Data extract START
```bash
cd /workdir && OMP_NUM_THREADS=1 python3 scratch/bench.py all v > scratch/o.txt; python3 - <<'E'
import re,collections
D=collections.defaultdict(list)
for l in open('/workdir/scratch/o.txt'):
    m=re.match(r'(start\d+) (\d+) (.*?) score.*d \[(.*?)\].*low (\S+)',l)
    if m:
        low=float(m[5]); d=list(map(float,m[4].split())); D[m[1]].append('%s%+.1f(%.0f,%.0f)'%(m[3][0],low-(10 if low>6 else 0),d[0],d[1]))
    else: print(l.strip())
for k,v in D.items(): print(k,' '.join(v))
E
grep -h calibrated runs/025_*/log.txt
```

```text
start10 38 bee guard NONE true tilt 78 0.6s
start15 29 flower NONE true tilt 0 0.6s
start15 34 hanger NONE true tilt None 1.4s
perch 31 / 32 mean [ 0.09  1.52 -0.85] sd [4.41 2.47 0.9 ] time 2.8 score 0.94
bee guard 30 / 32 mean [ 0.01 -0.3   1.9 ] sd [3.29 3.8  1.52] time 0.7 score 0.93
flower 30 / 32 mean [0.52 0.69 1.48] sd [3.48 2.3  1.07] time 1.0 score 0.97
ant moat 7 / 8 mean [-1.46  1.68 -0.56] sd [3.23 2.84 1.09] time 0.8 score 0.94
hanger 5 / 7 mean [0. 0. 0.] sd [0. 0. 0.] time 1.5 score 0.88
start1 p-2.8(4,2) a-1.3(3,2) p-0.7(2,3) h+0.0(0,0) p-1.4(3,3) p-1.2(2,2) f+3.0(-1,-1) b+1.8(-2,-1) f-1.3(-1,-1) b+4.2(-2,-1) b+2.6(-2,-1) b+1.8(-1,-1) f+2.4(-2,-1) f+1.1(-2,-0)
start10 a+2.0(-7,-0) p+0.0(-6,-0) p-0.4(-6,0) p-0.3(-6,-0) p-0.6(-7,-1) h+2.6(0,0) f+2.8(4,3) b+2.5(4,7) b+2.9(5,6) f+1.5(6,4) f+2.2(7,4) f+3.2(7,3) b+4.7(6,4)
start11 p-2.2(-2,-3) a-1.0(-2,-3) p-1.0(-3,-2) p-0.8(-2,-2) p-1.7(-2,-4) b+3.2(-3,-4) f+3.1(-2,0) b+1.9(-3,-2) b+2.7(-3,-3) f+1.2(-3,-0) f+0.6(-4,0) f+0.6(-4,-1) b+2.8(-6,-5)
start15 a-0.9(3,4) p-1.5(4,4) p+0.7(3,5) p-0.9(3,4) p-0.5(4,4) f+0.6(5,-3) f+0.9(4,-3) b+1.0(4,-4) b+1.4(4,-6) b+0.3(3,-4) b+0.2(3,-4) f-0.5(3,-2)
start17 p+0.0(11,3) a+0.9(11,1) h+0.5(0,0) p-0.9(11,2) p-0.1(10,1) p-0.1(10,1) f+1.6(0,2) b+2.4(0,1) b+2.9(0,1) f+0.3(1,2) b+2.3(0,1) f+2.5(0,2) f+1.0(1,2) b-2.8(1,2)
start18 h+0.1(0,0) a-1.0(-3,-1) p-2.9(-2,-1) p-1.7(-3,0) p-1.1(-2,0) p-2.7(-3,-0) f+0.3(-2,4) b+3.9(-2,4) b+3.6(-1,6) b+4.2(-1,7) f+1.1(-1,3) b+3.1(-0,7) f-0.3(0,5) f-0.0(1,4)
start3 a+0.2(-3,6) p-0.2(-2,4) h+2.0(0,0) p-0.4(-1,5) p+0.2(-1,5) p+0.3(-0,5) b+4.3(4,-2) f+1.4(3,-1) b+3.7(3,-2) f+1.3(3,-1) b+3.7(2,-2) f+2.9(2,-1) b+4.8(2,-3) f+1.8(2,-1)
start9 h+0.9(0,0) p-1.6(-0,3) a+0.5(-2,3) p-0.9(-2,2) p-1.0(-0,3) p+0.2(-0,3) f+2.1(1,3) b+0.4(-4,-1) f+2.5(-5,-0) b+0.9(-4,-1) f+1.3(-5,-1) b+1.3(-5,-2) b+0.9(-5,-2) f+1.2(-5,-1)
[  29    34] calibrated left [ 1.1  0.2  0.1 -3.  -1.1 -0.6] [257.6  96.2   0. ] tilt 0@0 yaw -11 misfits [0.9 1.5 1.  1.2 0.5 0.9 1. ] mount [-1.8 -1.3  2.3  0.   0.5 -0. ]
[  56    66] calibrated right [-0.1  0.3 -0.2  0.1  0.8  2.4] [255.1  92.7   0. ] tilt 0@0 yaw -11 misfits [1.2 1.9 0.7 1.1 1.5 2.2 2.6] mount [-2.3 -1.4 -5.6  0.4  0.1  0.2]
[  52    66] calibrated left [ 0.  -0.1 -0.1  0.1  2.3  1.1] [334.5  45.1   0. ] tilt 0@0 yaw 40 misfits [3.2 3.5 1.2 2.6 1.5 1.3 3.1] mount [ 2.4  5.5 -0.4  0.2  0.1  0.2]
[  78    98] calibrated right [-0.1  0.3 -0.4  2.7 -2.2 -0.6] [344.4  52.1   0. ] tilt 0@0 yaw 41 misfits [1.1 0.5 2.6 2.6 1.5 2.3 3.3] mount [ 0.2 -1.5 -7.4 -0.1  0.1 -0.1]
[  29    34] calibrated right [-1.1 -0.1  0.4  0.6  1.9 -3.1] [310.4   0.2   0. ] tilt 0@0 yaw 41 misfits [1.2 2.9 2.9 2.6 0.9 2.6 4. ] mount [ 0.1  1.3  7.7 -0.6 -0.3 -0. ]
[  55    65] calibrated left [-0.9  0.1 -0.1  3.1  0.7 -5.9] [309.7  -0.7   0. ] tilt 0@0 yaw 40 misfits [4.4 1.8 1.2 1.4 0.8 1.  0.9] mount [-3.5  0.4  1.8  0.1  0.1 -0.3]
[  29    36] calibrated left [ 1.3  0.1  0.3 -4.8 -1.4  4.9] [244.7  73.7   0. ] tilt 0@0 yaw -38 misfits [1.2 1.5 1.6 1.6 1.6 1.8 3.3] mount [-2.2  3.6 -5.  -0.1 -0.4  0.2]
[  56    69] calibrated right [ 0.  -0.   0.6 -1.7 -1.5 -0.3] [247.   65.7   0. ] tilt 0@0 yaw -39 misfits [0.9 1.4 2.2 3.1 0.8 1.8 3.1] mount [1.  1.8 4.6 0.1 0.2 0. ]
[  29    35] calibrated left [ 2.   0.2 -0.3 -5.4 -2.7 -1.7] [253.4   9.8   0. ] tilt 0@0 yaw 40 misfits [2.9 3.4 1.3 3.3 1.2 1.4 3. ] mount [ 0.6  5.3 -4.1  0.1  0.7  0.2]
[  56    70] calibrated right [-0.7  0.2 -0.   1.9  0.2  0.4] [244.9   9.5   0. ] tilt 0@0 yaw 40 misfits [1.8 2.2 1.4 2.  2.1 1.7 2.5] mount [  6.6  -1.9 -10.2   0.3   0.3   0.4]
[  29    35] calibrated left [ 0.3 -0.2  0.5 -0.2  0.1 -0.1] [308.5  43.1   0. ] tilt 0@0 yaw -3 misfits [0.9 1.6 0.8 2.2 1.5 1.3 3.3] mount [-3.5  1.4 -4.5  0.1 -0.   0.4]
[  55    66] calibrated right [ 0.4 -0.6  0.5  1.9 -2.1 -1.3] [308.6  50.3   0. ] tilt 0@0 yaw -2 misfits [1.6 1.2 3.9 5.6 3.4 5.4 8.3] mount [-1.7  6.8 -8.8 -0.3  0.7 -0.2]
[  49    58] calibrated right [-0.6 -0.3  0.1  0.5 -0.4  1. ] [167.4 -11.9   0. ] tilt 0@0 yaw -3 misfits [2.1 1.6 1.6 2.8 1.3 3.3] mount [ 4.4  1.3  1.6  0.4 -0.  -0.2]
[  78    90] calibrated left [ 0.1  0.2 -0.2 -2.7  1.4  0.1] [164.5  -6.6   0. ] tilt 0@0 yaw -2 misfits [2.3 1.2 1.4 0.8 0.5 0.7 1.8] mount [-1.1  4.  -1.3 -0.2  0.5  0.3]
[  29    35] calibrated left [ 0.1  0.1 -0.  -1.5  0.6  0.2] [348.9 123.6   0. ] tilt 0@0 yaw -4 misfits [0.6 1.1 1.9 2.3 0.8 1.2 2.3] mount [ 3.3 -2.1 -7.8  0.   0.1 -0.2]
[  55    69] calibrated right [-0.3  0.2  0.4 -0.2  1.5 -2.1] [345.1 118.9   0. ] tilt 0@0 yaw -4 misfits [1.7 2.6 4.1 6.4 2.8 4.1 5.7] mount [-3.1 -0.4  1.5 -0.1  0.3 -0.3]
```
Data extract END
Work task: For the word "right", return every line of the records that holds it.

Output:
[  56    66] calibrated right [-0.1  0.3 -0.2  0.1  0.8  2.4] [255.1  92.7   0. ] tilt 0@0 yaw -11 misfits [1.2 1.9 0.7 1.1 1.5 2.2 2.6] mount [-2.3 -1.4 -5.6  0.4  0.1  0.2]
[  78    98] calibrated right [-0.1  0.3 -0.4  2.7 -2.2 -0.6] [344.4  52.1   0. ] tilt 0@0 yaw 41 misfits [1.1 0.5 2.6 2.6 1.5 2.3 3.3] mount [ 0.2 -1.5 -7.4 -0.1  0.1 -0.1]
[  29    34] calibrated right [-1.1 -0.1  0.4  0.6  1.9 -3.1] [310.4   0.2   0. ] tilt 0@0 yaw 41 misfits [1.2 2.9 2.9 2.6 0.9 2.6 4. ] mount [ 0.1  1.3  7.7 -0.6 -0.3 -0. ]
[  56    69] calibrated right [ 0.  -0.   0.6 -1.7 -1.5 -0.3] [247.   65.7   0. ] tilt 0@0 yaw -39 misfits [0.9 1.4 2.2 3.1 0.8 1.8 3.1] mount [1.  1.8 4.6 0.1 0.2 0. ]
[  56    70] calibrated right [-0.7  0.2 -0.   1.9  0.2  0.4] [244.9   9.5   0. ] tilt 0@0 yaw 40 misfits [1.8 2.2 1.4 2.  2.1 1.7 2.5] mount [  6.6  -1.9 -10.2   0.3   0.3   0.4]
[  55    66] calibrated right [ 0.4 -0.6  0.5  1.9 -2.1 -1.3] [308.6  50.3   0. ] tilt 0@0 yaw -2 misfits [1.6 1.2 3.9 5.6 3.4 5.4 8.3] mount [-1.7  6.8 -8.8 -0.3  0.7 -0.2]
[  49    58] calibrated right [-0.6 -0.3  0.1  0.5 -0.4  1. ] [167.4 -11.9   0. ] tilt 0@0 yaw -3 misfits [2.1 1.6 1.6 2.8 1.3 3.3] mount [ 4.4  1.3  1.6  0.4 -0.  -0.2]
[  55    69] calibrated right [-0.3  0.2  0.4 -0.2  1.5 -2.1] [345.1 118.9   0. ] tilt 0@0 yaw -4 misfits [1.7 2.6 4.1 6.4 2.8 4.1 5.7] mount [-3.1 -0.4  1.5 -0.1  0.3 -0.3]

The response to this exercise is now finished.